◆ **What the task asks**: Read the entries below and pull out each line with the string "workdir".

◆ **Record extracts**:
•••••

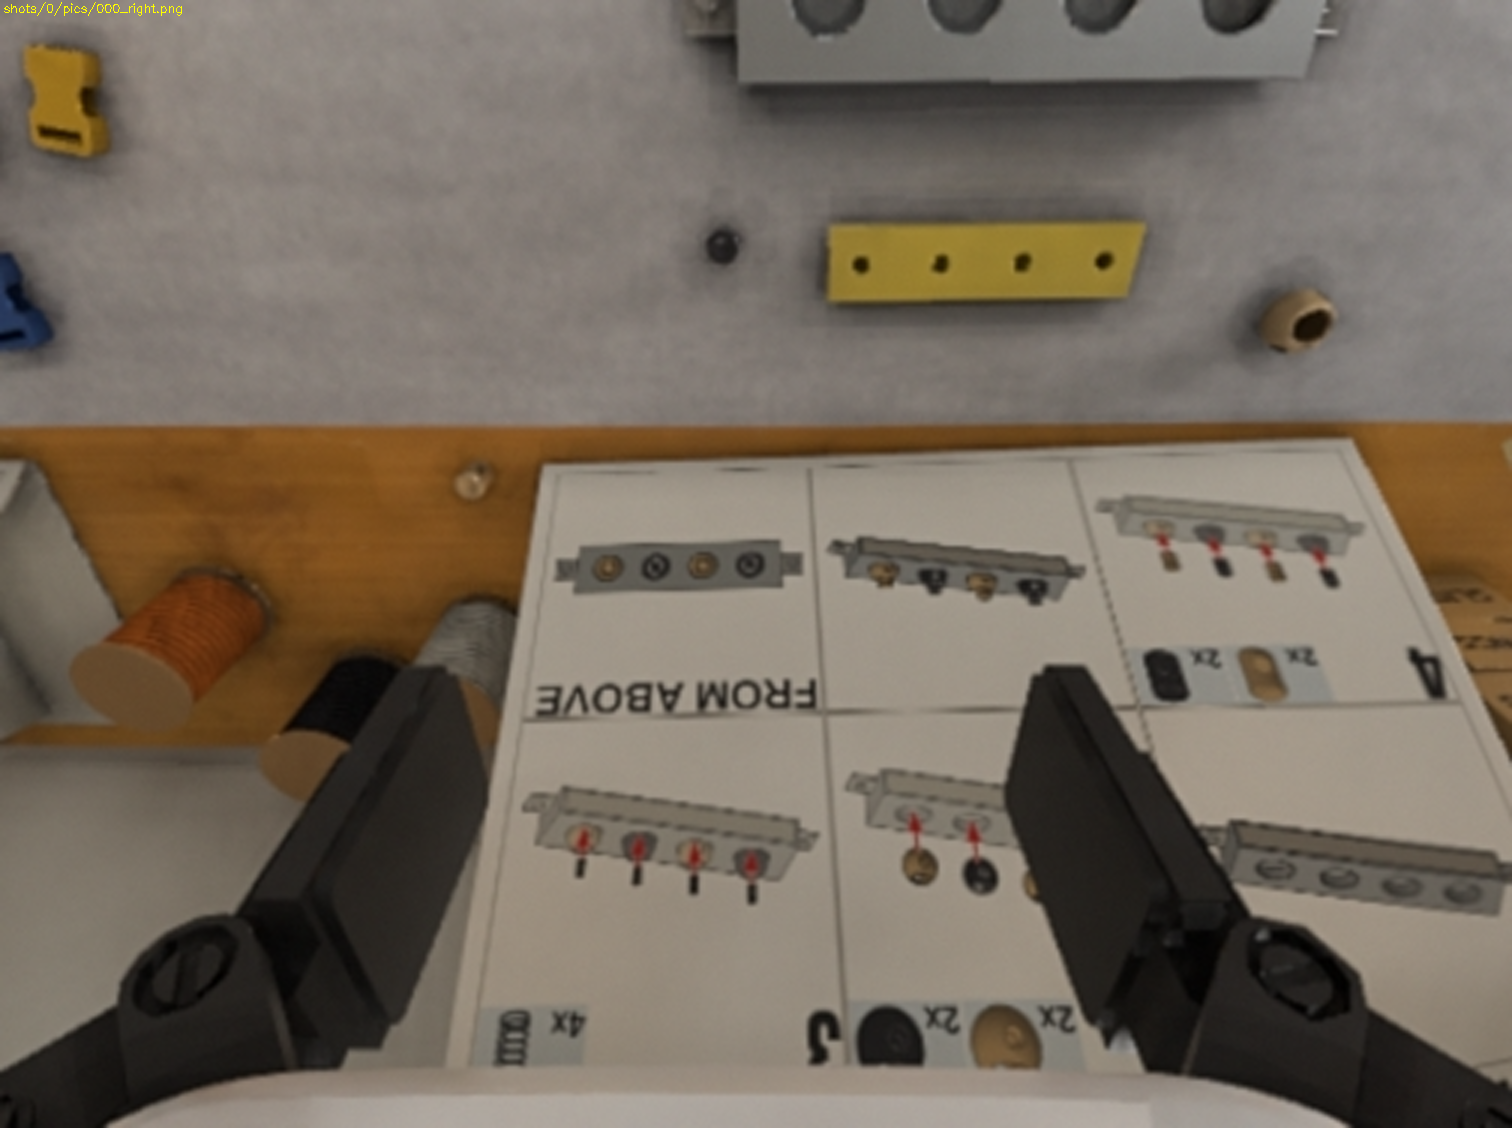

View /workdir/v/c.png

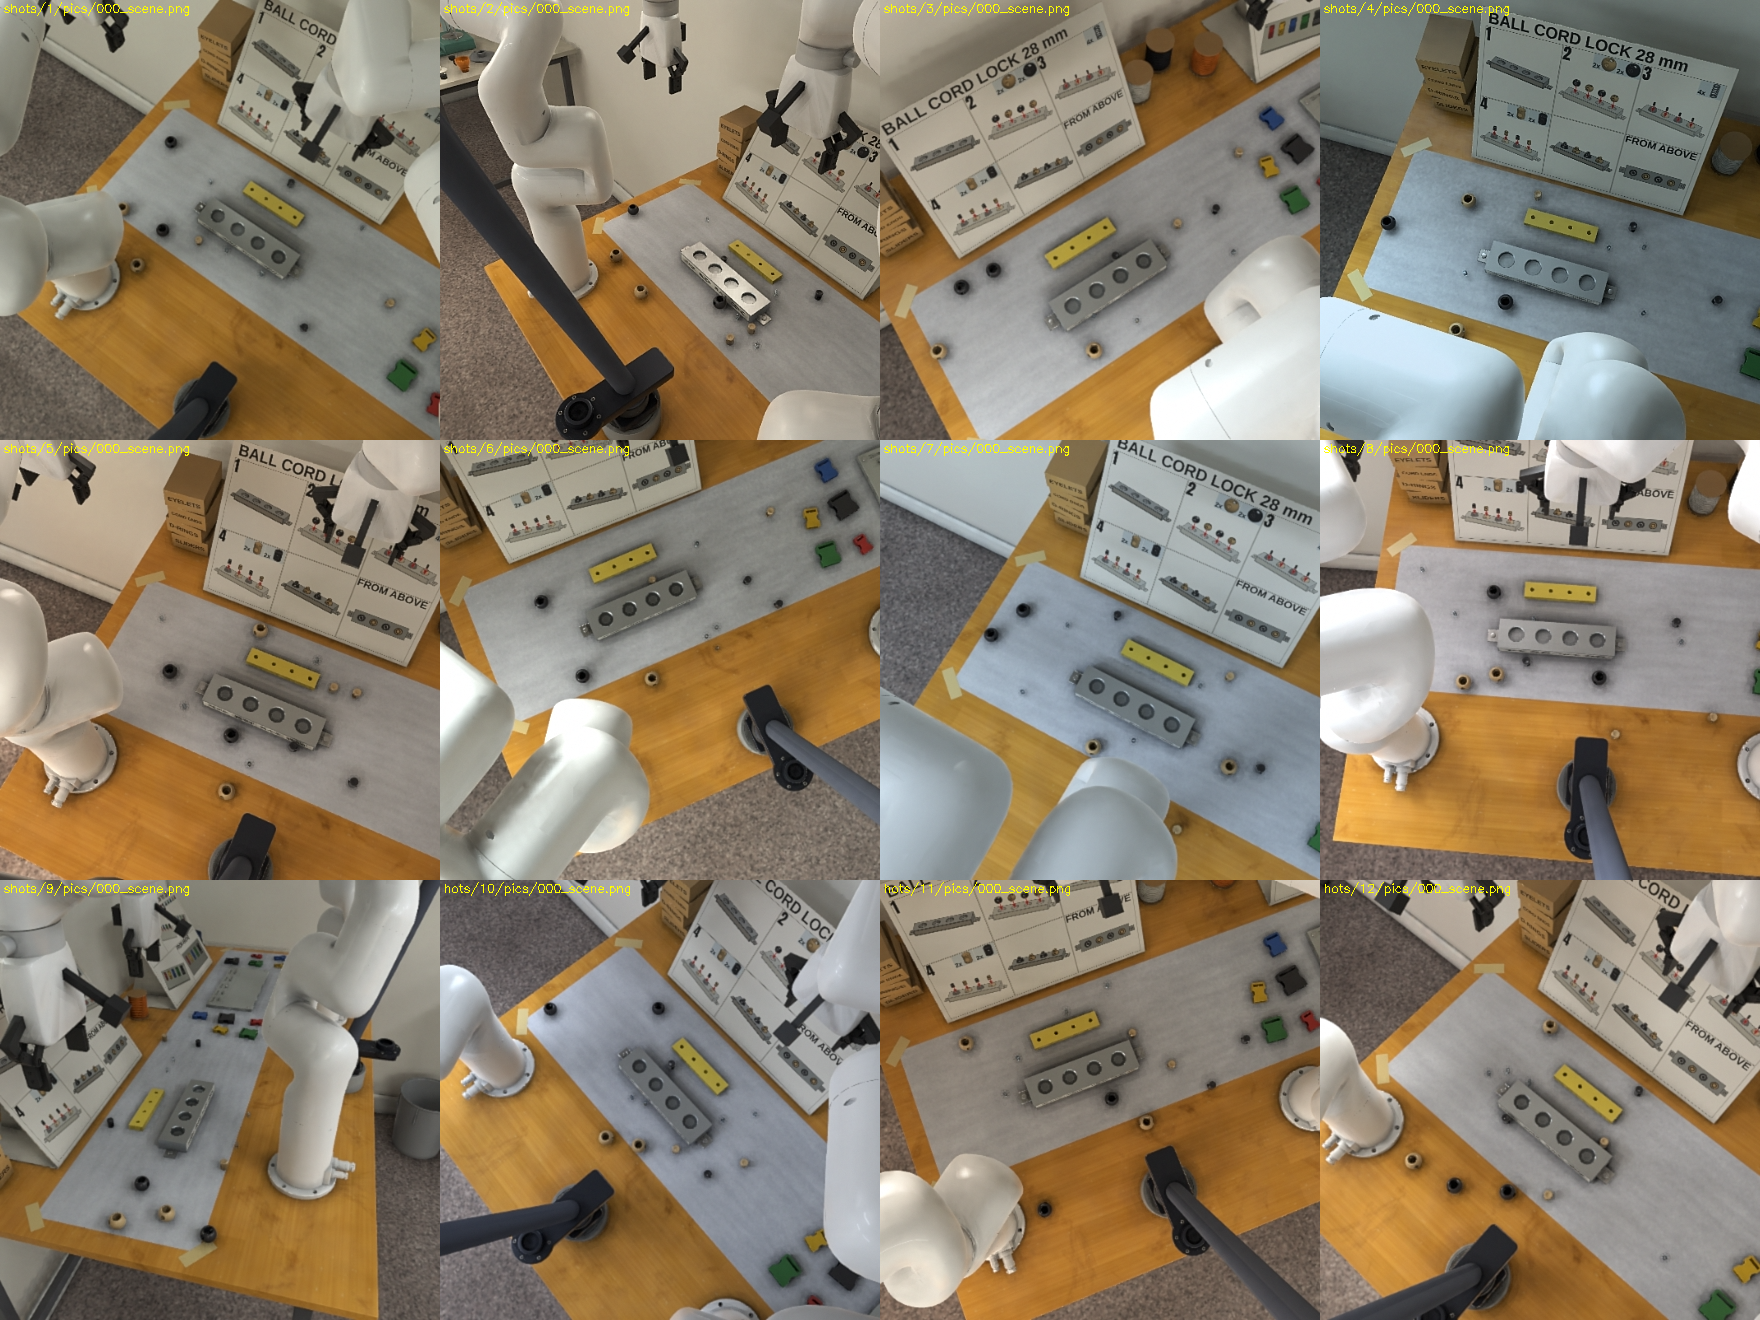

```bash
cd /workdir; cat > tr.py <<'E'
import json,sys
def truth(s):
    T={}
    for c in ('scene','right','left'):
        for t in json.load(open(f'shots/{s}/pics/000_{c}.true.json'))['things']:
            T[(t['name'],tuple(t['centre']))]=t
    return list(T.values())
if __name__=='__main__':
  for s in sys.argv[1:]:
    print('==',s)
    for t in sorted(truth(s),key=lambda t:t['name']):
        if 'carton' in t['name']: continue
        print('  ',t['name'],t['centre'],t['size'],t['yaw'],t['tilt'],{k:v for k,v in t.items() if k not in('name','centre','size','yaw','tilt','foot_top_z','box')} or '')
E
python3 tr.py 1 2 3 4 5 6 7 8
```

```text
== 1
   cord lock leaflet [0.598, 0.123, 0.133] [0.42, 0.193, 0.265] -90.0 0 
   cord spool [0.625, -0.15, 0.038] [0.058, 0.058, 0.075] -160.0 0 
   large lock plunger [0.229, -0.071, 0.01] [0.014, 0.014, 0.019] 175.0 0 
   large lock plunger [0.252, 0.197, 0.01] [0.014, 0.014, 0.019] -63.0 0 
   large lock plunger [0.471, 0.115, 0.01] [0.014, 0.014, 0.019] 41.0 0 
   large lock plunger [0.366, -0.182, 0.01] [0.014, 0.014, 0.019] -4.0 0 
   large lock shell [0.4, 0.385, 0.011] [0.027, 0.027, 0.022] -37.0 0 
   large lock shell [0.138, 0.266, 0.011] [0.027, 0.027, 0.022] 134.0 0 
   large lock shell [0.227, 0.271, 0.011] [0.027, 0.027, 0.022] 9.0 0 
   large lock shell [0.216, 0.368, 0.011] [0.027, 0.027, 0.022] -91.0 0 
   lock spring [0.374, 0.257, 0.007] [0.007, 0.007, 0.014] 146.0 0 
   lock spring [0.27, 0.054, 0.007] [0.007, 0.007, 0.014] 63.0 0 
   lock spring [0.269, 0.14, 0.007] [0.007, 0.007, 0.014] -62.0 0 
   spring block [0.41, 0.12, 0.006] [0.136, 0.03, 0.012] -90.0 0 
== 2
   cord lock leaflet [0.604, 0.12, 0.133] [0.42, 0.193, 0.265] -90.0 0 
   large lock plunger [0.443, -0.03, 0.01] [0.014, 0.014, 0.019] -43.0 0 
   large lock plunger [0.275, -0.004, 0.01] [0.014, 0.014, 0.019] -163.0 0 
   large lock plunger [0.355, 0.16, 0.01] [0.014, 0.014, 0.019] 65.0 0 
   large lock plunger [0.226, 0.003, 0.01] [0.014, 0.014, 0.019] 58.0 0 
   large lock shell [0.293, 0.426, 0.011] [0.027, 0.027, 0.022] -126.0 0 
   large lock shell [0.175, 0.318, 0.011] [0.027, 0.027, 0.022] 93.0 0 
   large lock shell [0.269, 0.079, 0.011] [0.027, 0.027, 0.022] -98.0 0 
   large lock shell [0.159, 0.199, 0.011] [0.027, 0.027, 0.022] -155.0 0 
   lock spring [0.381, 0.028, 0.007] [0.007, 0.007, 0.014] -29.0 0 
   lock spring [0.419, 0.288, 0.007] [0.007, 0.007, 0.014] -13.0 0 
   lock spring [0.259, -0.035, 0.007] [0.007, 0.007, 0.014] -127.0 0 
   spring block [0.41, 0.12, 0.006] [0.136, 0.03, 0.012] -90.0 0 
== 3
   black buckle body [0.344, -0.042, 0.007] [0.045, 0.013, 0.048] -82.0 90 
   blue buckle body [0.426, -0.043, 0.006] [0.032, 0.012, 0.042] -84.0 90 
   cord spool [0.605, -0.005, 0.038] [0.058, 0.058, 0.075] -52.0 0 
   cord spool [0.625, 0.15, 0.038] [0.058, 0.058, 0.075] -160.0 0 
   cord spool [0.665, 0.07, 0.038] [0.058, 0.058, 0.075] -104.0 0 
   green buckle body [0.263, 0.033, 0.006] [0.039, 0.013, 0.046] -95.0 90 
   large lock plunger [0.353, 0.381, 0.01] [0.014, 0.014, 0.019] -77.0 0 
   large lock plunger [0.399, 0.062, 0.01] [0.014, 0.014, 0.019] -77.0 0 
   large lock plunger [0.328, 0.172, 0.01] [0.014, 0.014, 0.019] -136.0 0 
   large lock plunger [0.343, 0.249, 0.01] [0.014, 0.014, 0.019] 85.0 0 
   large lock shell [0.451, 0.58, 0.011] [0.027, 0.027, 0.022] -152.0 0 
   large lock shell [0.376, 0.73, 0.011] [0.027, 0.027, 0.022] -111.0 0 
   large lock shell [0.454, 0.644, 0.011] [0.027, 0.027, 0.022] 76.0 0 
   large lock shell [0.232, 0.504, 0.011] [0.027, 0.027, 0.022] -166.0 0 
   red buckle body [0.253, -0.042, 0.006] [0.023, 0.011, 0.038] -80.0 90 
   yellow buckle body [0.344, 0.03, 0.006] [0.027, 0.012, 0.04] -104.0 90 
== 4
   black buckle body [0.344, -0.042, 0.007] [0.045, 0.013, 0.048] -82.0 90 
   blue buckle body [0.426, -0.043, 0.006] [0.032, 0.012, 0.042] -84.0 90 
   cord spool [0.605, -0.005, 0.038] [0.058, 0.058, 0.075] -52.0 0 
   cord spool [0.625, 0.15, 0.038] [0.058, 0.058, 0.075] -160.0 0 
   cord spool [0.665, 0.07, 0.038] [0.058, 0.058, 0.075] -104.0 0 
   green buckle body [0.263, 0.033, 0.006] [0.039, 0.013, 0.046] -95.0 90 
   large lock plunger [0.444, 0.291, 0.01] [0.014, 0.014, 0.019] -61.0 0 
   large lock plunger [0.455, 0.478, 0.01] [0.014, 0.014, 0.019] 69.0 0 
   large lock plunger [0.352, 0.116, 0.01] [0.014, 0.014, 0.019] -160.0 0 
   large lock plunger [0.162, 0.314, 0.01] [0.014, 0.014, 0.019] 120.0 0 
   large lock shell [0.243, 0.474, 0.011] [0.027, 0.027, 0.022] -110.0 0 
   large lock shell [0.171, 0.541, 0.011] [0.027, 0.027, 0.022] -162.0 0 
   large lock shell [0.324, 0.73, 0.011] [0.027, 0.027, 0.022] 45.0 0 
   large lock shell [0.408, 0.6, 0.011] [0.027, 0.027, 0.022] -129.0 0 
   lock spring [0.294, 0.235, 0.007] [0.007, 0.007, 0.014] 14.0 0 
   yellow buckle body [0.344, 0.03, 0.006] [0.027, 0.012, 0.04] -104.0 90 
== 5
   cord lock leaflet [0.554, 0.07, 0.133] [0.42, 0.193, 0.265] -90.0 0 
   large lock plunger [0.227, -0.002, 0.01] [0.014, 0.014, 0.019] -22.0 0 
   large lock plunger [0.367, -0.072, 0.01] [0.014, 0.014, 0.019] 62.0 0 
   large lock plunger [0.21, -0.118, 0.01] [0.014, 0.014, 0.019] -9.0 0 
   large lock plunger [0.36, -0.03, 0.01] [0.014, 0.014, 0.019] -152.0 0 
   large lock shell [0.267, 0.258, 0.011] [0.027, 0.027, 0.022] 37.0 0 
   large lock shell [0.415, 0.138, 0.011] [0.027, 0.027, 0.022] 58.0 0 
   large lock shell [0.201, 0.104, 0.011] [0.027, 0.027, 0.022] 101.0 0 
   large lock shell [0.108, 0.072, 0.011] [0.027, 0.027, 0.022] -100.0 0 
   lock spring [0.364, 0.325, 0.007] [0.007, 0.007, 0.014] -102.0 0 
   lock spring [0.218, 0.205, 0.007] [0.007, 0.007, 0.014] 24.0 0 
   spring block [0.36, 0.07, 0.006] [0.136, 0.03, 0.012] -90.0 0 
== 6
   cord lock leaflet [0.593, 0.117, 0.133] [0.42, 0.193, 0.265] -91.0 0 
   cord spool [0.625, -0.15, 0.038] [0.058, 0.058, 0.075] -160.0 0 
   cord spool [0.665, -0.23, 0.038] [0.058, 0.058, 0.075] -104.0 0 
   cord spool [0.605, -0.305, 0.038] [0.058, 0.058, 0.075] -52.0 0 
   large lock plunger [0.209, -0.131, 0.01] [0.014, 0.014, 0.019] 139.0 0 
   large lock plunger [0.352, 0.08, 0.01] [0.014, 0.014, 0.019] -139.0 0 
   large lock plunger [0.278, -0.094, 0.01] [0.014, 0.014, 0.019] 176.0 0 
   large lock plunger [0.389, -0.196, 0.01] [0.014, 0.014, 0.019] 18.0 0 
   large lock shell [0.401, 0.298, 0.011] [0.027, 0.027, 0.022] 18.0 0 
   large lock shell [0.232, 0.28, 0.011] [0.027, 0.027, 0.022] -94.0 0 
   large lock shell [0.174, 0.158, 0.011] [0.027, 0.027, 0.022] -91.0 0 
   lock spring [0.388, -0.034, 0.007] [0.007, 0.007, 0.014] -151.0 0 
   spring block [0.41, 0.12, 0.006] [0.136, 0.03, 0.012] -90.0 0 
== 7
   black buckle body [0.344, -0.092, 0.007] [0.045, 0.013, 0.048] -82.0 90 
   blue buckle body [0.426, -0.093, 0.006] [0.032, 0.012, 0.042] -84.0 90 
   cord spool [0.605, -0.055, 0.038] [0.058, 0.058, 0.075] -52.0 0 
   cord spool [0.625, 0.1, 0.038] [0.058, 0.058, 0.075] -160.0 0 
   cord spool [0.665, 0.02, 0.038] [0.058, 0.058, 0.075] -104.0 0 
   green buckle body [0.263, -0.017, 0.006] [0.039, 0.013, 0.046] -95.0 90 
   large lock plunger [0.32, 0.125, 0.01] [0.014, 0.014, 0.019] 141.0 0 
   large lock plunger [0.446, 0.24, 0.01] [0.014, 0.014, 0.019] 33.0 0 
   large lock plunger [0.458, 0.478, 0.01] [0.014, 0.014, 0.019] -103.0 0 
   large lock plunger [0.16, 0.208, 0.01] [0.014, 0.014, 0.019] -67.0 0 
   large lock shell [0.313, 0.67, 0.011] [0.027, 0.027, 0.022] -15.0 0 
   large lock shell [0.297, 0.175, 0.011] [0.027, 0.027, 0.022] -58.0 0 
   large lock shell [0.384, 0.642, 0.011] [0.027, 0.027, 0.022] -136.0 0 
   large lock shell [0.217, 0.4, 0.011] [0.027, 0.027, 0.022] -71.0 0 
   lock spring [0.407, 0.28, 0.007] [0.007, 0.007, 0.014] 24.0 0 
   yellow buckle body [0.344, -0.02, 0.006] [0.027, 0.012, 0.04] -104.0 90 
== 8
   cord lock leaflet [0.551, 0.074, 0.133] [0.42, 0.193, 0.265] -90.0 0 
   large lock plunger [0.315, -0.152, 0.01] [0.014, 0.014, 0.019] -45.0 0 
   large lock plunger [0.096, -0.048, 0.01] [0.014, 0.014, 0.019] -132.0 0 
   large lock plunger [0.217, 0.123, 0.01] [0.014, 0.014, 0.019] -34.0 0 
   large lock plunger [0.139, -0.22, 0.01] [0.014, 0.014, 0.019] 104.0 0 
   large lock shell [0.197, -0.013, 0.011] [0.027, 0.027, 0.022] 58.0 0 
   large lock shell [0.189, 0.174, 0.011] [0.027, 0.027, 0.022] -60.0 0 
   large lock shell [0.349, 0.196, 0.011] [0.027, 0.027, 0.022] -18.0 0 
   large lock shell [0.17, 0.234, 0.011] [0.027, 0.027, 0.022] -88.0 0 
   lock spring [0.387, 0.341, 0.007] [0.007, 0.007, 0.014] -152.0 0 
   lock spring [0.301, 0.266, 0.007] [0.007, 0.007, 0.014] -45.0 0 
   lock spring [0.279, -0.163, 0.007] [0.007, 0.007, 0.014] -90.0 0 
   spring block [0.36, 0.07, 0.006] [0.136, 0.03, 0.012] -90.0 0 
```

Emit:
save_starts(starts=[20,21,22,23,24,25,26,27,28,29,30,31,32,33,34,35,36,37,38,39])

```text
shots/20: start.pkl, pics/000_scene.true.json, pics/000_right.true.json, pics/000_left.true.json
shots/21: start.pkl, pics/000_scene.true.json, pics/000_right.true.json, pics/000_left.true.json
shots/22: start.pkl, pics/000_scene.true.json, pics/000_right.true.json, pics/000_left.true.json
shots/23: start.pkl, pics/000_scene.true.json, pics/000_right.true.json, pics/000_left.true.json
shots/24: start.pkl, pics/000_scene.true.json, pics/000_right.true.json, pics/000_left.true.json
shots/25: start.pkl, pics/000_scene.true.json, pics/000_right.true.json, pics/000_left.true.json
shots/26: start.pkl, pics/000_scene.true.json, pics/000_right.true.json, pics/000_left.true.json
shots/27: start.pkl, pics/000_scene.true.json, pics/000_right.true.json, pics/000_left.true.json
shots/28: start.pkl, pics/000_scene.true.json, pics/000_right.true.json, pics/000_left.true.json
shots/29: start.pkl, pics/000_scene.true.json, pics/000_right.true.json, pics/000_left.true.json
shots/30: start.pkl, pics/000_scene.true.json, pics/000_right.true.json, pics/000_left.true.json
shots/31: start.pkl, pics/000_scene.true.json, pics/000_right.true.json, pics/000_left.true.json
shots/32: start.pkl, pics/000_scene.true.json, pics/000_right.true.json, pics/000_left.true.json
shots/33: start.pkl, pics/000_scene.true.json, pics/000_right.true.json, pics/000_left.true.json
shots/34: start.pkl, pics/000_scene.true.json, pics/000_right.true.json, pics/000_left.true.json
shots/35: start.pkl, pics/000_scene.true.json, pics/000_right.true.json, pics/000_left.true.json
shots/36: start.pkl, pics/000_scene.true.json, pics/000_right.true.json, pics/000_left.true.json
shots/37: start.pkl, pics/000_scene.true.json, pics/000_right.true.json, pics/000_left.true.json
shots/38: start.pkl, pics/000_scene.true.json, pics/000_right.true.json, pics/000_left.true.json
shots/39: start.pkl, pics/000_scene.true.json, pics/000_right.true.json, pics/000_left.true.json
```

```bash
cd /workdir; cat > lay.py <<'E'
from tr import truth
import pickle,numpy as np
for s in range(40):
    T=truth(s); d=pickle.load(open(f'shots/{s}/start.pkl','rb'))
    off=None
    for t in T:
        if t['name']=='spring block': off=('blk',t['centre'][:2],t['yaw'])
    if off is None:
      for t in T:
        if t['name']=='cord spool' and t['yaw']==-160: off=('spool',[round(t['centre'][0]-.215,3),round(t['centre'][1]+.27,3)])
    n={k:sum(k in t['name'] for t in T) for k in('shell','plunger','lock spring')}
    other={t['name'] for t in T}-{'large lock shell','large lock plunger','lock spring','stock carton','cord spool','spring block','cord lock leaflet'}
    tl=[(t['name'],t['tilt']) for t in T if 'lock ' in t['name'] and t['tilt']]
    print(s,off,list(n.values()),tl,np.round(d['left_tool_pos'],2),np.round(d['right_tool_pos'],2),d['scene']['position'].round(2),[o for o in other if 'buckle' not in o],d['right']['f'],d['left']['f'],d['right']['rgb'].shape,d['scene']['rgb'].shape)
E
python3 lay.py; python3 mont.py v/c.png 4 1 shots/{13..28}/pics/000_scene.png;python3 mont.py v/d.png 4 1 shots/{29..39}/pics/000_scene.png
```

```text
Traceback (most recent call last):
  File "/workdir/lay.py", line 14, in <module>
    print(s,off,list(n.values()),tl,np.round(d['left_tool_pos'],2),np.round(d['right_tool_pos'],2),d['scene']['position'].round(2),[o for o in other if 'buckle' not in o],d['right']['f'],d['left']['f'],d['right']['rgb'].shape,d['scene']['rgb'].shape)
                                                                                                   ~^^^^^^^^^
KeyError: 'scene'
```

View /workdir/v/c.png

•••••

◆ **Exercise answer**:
View /workdir/v/c.png
cd /workdir; cat > tr.py <<'E'
cd /workdir; cat > lay.py <<'E'
  File "/workdir/lay.py", line 14, in <module>
View /workdir/v/c.png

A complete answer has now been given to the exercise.